Attlee's government was also responsible for the
nationalisation of utilities such as
coal mining, the
steel industry, and the creation of
British Railways. There were a variety of other reforms, including such things as the creation of a system of
National Parks.
Nevertheless, the most significant problem to be faced was that of the economy. Britain was practically bankrupt. During the period of transition to a peacetime economy, while important strategic commitments remained to be fulfilled, the adverse
balance of trade led to a
dollar gap.

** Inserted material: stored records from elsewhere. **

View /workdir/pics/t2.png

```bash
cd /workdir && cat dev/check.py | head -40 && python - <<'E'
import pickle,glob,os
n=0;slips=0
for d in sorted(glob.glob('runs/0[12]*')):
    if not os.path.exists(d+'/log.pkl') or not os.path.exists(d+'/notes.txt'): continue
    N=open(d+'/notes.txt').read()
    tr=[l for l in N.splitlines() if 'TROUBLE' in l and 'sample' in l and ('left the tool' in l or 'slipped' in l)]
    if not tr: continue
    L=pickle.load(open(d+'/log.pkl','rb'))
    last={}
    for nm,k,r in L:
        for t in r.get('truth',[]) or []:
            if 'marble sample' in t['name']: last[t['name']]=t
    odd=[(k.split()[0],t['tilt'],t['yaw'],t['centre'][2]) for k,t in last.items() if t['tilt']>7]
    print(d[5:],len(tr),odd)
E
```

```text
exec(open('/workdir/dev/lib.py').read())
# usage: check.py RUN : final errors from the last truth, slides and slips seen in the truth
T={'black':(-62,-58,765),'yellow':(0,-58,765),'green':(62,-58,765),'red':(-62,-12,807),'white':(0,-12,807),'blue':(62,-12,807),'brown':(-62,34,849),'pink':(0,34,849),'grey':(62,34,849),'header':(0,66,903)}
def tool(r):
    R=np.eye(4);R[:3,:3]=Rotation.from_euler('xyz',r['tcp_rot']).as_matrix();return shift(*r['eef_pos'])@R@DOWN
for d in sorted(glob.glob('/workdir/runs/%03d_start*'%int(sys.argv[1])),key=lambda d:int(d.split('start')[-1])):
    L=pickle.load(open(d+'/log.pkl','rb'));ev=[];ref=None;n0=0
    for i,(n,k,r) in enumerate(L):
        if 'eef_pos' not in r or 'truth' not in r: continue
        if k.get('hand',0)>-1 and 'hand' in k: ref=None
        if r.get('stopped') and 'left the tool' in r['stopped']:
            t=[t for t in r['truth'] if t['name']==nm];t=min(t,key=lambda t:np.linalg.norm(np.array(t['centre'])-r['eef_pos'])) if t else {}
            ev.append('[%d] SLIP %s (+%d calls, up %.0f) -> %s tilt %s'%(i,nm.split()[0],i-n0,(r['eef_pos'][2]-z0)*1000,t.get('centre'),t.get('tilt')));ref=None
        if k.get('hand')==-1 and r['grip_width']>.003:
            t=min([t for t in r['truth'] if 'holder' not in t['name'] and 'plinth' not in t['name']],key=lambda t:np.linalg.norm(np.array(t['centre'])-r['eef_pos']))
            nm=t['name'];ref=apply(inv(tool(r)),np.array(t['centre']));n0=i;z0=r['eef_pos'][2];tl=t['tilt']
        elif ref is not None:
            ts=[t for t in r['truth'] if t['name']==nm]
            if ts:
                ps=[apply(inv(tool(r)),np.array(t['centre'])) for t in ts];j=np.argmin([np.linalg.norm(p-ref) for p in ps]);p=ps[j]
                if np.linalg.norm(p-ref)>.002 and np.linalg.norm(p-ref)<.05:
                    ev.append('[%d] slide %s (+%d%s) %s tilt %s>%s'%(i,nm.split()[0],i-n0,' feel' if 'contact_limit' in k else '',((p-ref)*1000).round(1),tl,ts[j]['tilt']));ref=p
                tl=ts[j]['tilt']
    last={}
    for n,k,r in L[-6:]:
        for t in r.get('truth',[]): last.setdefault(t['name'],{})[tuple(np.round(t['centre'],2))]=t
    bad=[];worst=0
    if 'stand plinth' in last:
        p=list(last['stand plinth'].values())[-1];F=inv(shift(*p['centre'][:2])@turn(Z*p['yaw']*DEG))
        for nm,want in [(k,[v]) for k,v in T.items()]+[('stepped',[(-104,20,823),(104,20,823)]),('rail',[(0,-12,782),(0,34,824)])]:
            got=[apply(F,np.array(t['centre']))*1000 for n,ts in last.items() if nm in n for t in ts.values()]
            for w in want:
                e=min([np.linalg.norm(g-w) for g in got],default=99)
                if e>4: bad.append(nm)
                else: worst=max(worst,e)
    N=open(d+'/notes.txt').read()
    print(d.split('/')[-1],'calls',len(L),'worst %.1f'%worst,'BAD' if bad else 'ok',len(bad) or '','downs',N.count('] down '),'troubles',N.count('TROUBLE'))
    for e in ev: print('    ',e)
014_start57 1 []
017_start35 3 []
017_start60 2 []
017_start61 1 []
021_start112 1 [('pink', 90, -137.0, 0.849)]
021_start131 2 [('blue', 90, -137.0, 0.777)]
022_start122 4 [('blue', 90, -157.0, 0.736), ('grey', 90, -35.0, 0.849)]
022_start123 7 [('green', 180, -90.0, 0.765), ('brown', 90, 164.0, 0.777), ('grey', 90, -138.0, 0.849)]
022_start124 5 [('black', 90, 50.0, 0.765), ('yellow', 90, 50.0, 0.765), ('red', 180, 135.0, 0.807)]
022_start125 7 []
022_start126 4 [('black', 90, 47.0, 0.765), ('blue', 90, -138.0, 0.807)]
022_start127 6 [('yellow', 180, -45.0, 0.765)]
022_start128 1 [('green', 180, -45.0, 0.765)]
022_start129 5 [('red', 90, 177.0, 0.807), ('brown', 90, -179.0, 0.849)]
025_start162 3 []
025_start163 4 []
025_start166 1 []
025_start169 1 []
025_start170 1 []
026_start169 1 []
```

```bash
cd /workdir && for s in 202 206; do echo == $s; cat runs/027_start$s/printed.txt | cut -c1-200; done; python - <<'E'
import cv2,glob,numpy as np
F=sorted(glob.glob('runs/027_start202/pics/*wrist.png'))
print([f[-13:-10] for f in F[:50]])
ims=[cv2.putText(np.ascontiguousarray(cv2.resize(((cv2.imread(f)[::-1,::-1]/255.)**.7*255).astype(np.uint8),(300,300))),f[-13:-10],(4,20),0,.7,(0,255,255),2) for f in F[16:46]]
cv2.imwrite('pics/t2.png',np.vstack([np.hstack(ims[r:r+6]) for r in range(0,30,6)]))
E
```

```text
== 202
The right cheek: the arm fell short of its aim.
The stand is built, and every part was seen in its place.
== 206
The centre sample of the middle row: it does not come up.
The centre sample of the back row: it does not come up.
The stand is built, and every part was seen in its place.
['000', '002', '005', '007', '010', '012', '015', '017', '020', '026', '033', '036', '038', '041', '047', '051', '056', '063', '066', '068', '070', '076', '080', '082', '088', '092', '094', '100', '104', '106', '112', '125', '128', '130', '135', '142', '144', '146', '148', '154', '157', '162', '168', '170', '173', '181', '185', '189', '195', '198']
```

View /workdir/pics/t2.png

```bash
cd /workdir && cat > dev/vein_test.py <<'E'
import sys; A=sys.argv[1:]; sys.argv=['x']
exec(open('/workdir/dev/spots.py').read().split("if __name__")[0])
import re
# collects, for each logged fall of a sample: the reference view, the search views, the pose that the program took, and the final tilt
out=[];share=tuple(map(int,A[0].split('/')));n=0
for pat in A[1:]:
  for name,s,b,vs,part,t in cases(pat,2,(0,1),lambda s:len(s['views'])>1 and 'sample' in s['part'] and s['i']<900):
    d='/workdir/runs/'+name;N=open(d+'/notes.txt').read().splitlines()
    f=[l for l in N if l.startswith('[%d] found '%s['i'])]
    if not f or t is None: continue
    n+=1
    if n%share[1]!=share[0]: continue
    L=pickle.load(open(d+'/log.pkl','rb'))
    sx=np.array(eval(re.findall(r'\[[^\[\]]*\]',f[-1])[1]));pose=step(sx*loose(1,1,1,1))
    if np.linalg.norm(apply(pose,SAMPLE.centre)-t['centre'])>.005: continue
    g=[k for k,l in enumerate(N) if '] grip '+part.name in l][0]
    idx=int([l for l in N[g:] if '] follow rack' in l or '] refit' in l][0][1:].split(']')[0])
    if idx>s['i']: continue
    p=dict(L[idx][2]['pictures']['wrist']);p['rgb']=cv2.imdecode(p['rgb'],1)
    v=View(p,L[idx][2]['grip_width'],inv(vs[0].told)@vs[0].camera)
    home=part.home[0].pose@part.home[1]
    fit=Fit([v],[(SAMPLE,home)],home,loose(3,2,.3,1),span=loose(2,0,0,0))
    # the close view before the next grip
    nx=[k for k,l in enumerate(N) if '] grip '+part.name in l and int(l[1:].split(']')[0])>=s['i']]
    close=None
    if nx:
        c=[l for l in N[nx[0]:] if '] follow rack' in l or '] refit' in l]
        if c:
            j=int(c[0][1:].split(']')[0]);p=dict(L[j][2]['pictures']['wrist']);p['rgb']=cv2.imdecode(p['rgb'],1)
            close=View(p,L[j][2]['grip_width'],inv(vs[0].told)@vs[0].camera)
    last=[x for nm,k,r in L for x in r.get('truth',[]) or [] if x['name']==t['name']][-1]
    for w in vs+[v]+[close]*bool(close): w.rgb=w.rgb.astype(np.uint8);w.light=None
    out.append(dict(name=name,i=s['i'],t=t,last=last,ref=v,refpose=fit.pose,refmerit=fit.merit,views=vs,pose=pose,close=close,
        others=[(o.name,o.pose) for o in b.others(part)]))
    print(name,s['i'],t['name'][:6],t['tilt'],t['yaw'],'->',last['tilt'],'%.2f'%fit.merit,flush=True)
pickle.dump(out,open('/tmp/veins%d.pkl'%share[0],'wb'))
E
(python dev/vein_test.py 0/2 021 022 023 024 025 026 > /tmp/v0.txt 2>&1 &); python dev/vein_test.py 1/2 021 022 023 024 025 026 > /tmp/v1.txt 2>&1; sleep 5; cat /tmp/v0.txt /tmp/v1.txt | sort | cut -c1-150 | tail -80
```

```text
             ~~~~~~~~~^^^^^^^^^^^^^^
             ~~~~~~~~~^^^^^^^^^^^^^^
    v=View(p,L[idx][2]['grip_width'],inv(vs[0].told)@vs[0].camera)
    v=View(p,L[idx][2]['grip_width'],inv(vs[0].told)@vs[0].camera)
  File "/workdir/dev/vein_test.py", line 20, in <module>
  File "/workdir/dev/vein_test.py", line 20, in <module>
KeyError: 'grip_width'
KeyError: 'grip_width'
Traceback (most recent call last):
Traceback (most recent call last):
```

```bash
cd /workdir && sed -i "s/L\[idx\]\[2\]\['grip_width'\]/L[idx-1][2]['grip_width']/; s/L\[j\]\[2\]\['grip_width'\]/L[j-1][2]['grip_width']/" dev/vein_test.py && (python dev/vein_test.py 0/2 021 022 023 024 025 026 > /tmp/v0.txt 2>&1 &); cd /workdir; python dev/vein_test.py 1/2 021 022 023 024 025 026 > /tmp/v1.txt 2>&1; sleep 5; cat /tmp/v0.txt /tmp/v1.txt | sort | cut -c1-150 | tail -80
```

This was mitigated by an American loan negotiated by
John Maynard Keynes and the (reluctant) devaluation of the pound by
Stafford Cripps. With hindsight, the economic recovery was rapid, but
rationing and coal shortages characterised the immediate postwar years. The government was also involved in a corruption scandal. Despite this, Attlee remained personally popular with the electorate.
Whilst Attlee remained popular with the electorate, however, his relations with the Royal Family were more strained. A letter from
Queen Elizabeth (
George VI's wife, not the current
Elizabeth II), dated May 17th 1947, shows "her decided lack of enthusiasm for the socialist government" and describes the British electorate as "poor people, so many half-educated and bemused" for electing Attlee over war hero Winston Churchill. That said, this was to be expected since, as Lord Wyatt argues, the Queen Mother was "the most right-wing member of the Royal Family." (Andrew Pierce,
What Queen Mother really thought of Attlee's socialist 'heaven on earth', The Times, 13/5/06, p.9 [
3])
In foreign affairs, Attlee's cabinet was concerned with three issues: postwar Europe, the onset of the
cold war, and decolonisation. The first two were closely related, and Attlee was assisted in these matters by
Ernest Bevin. Attlee attended the later stages of the
Potsdam Conference in the company of
Truman and
Stalin. His cabinet was instrumental in promoting the
Marshall Plan for the economic recovery of Europe. Nevertheless, he and Bevin began to distrust Soviet intentions and were instrumental in the creation of
NATO. Attlee also shepherded Britain's successful development of a
nuclear weapon, although the first successful test occurred in 1952, after he left office.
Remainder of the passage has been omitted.